Zuber’s past experience as a hematology oncologist in Berlin, Germany, helps drive his passion for research. The standard protocols used to treat AML patients employed very high doses of chemotherapeutics, which resulted in 10% of patients dying from toxicity. Researching the genetics of leukemia that respond to lower-dose therapy and those that do not could help tailor therapies to the specific genetic composition of leukemia in each patient, sparing some the devastating side effects of high-dose chemotherapy.
Amy Rappaport
Amy Rappaport is a graduate student in the Watson School of Biological Sciences at CSHL. Dr. Lowe calls her a “pioneer” for her use of two recently developed technologies to unravel the complex genetic and biochemical networks that cause acute myeloid leukemia (AML), a cancer in which certain white blood cells proliferate out of control in the bone marrow.

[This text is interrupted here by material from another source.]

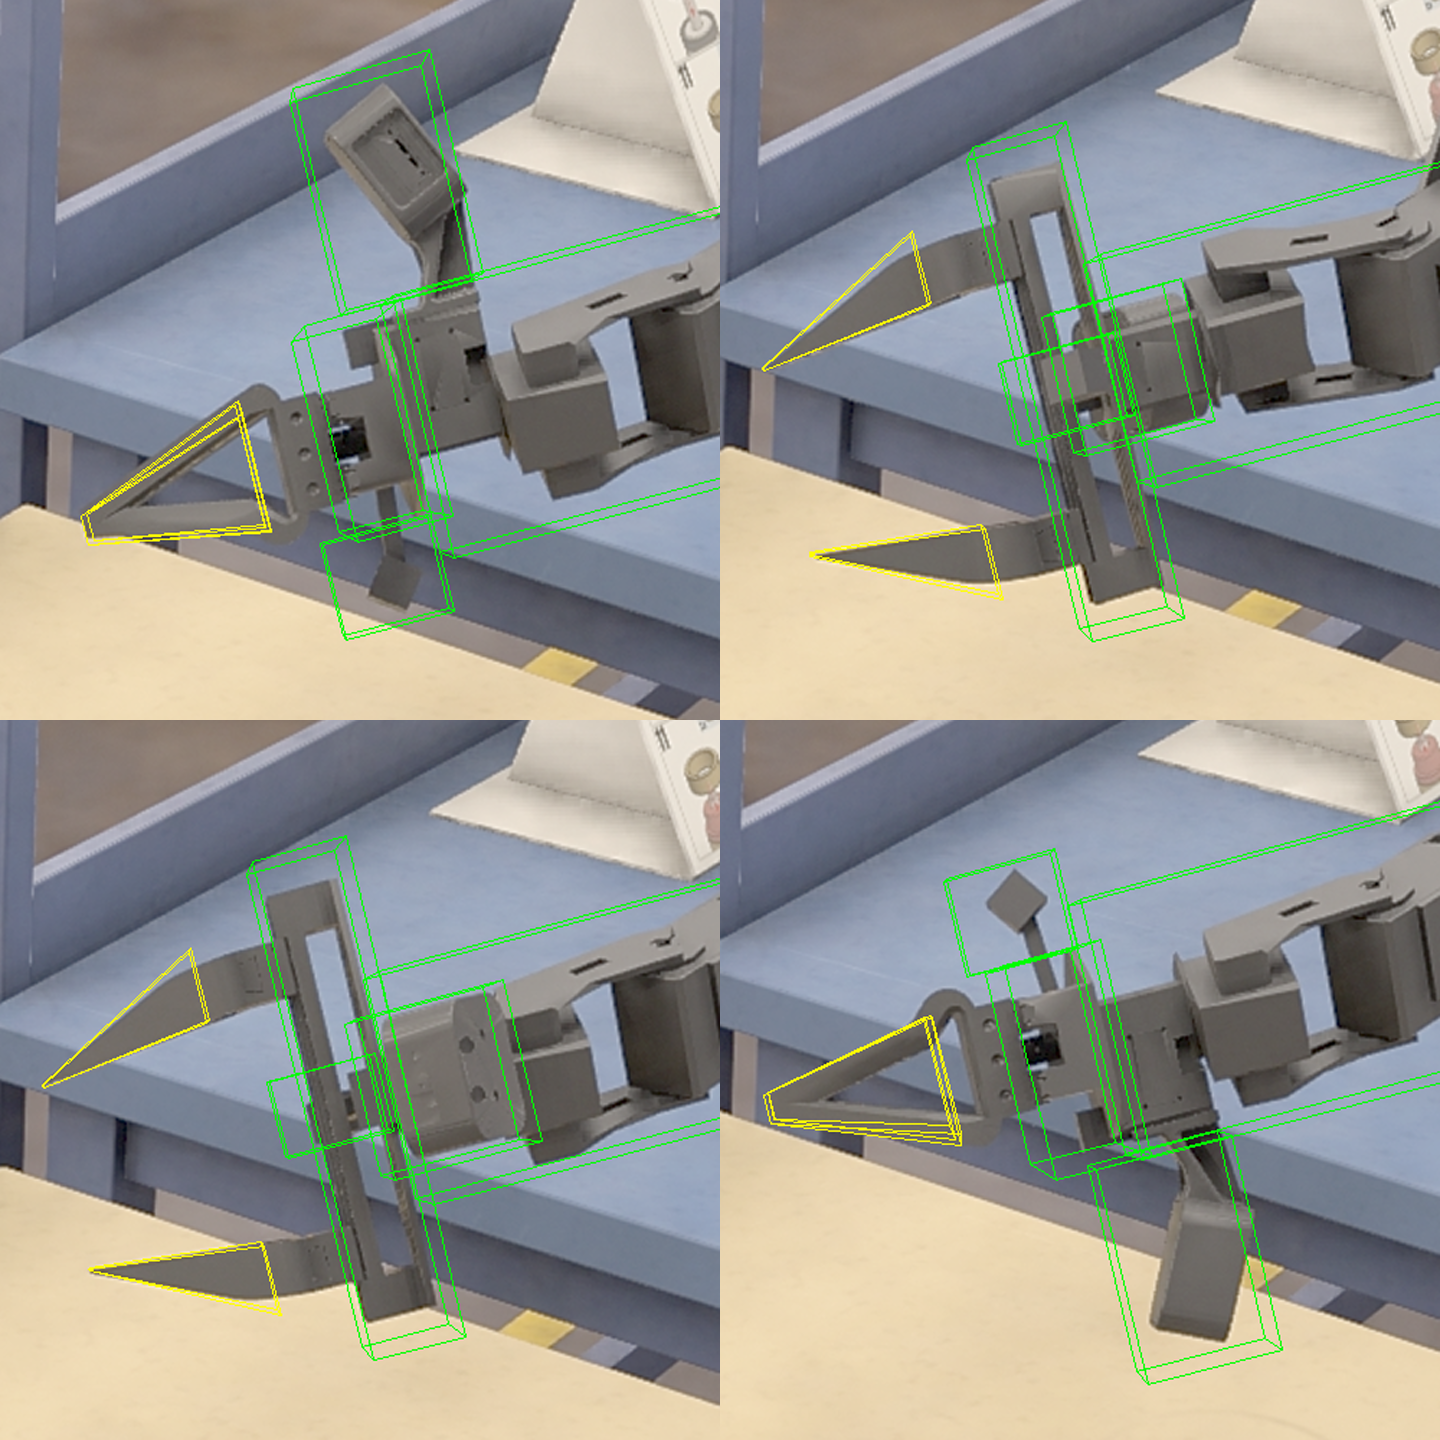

For a few years now, scientists have known that AML patients who respond poorly to treatment carry mutations in genes embedded in chromosomes 5 and 7. But there are many genes in these regions, and despite years of hard work it is not yet clear which are specifically associated with AML.
Rappaport is using a revolutionary technique called RNA interference, or RNAi, developed in part by CSHL scientist Greg Hannon, to switch genes “off” on the two chromosomes. Her test subjects are mice that have been engineered by Dr. Lowe’s group to develop AML-like disease. The scientists predict that combining this animal model with the power of RNAi will enable them to develop a more comprehensive scan of most of the potential leukemia-causing genetic culprits, which in turn will help drive the development of effective drug treatments.